Allan Dias

Personal information
- Full name: Allan Monteiro Dias
- Date of birth: October 19, 1988 (age 36)
- Place of birth: Rio de Janeiro, Brazil
- Height: 1.87 m (6 ft 1+1⁄2 in)
- Position(s): Attacking midfielder

Team information
- Current team: Athletic

Youth career
- São Paulo

Senior career*
- Years: Team / Apps / (Gls)
- 2007–2011: São Paulo / 1 / (0)
- 2008: → Toledo (loan) / 0 / (0)
- 2009: → Volta Redonda (loan) / 2 / (1)
- 2009: → Ituano (loan) / 0 / (0)
- 2010: → Guaratinguetá (loan) / 28 / (5)
- 2010–2011: → Santo André (loan) / 20 / (4)
- 2011–2013: São Caetano / 14 / (3)
- 2013: → Red Bull Brasil (loan) / 16 / (7)
- 2013: Guaratinguetá / 18 / (2)
- 2014: Red Bull Brasil / 17 / (3)
- 2014: Portuguesa / 22 / (4)
- 2015: Red Bull Brasil / 10 / (0)
- 2015: Guarani / 12 / (2)
- 2016: Botafogo-SP / 9 / (2)
- 2016: Remo / 11 / (2)
- 2017: URT / 14 / (4)
- 2017: Tombense / 13 / (0)
- 2018: Botafogo-PB / 31 / (4)
- 2018: Joinville / 0 / (0)
- 2019: Santa Cruz / 28 / (4)
- 2020: Coimbra / 25 / (12)
- 2020–2021: São Bernardo / 7 / (3)
- 2021: São Bento / 10 / (1)
- 2021: Manaus / 10 / (1)
- 2021–2023: ABC / 25 / (12)
- 2023–: Athletic / 2 / (1)

= Allan Dias (Brazilian footballer) =

Brazilian footballer (born 1988)

Allan Monteiro Dias (born 19 October 1988) is a Brazilian professional footballer who plays for Athletic as an attacking midfielder.

==Club career==
Born in Rio de Janeiro, Allan Dias graduated in São Paulo FC's youth setup, appearing on the bench in a 2–0 home success against Figueirense on 28 June 2007. However, after failing to make a first-team appearance for Tricolor, he was subsequently loaned to Toledo Colônia Work, Volta Redonda, Ituano, Guaratinguetá and Santo André, respectively.

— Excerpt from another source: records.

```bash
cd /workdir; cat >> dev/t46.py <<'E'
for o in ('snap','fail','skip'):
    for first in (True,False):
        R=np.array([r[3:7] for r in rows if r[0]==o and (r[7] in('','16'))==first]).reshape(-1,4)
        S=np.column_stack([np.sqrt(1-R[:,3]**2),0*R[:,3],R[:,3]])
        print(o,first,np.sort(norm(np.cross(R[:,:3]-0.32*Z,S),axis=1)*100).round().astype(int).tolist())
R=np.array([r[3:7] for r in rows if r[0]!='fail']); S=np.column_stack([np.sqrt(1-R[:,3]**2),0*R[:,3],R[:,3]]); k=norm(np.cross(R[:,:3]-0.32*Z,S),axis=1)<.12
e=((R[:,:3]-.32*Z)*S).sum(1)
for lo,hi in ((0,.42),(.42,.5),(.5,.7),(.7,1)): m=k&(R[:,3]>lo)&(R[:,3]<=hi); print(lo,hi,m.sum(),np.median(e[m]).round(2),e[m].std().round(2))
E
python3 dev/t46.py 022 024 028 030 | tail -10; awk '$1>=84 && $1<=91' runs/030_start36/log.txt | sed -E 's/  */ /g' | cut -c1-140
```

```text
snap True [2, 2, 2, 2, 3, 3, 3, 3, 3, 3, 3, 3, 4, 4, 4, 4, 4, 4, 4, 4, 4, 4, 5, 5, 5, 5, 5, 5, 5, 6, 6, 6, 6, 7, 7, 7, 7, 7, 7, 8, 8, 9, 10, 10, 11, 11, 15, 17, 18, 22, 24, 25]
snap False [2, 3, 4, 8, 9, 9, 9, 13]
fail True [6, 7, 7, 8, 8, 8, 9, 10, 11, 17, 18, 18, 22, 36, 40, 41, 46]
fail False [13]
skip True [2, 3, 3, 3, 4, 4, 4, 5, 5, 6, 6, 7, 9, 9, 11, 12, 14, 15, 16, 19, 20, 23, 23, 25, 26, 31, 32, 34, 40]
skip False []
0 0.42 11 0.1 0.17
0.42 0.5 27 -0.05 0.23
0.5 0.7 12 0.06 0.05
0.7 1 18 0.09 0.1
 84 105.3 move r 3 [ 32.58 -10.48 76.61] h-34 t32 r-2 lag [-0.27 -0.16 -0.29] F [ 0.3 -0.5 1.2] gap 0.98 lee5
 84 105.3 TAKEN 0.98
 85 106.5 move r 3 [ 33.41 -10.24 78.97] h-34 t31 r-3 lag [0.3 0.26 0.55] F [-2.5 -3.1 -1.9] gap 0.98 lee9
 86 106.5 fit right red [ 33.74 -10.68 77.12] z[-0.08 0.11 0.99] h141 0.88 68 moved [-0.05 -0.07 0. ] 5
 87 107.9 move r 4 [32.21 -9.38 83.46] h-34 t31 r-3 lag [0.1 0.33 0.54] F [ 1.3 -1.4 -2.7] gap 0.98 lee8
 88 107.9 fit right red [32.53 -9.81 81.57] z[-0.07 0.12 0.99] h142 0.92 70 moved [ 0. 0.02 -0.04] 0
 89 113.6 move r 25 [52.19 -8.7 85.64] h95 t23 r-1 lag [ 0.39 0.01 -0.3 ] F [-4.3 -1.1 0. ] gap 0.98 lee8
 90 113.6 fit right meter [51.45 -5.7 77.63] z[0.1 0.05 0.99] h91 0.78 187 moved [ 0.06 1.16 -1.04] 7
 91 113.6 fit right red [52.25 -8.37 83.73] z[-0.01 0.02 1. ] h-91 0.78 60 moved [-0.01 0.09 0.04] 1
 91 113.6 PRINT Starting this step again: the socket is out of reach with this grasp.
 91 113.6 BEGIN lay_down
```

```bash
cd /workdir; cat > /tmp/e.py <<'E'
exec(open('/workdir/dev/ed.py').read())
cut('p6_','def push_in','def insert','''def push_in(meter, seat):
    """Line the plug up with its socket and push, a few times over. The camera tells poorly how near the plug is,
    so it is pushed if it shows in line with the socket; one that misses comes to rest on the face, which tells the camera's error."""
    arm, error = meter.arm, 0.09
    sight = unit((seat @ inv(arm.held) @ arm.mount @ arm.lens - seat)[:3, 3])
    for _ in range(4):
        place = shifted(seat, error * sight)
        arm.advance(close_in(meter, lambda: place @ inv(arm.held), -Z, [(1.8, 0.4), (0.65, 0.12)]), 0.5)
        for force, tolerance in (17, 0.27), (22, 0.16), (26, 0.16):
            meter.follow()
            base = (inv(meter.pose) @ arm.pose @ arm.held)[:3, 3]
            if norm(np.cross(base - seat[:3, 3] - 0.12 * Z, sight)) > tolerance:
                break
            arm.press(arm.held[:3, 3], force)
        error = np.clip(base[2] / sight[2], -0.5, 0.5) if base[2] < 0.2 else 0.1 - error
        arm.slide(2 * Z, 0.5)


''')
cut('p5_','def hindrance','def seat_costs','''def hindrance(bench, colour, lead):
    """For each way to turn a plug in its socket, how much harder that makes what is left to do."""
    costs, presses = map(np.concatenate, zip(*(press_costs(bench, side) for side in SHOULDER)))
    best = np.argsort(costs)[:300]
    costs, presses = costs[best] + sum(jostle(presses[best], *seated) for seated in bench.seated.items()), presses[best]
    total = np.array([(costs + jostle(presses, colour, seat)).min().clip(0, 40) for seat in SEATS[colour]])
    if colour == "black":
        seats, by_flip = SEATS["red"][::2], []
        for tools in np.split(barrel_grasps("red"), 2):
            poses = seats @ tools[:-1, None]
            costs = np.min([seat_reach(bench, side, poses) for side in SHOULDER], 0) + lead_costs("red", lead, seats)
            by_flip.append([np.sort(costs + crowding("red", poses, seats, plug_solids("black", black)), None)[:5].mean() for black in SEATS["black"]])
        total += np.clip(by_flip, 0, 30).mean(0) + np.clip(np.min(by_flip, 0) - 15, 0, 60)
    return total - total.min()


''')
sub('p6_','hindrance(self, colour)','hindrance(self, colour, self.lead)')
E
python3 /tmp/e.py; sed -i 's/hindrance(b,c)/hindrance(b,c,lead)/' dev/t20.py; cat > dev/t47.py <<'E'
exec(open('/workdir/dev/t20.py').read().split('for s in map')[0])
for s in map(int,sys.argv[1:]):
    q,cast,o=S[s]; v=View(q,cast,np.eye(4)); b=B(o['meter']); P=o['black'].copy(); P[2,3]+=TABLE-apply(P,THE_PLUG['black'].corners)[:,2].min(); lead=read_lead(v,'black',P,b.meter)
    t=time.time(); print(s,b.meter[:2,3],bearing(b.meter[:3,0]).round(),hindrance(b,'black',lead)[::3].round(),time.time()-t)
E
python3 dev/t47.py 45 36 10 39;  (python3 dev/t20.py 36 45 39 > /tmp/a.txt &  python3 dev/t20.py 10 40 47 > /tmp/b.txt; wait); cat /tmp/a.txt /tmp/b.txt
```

In April 2011 Allan Dias joined São Caetano. However, after being sparingly used at Azulão, he moved to Red Bull Brasil on loan in February 2013; after scoring seven times in only 16 matches, Allan Dias joined Guaratinguetá.

On 10 January 2014 Allan Dias returned to Red Bull Brasil, this time in a permanent deal. After achieving promotion with the club, he moved to Portuguesa on 24 April.

On 4 November Allan Dias rescinded with Lusa, and returned to RB Brasil eight days later.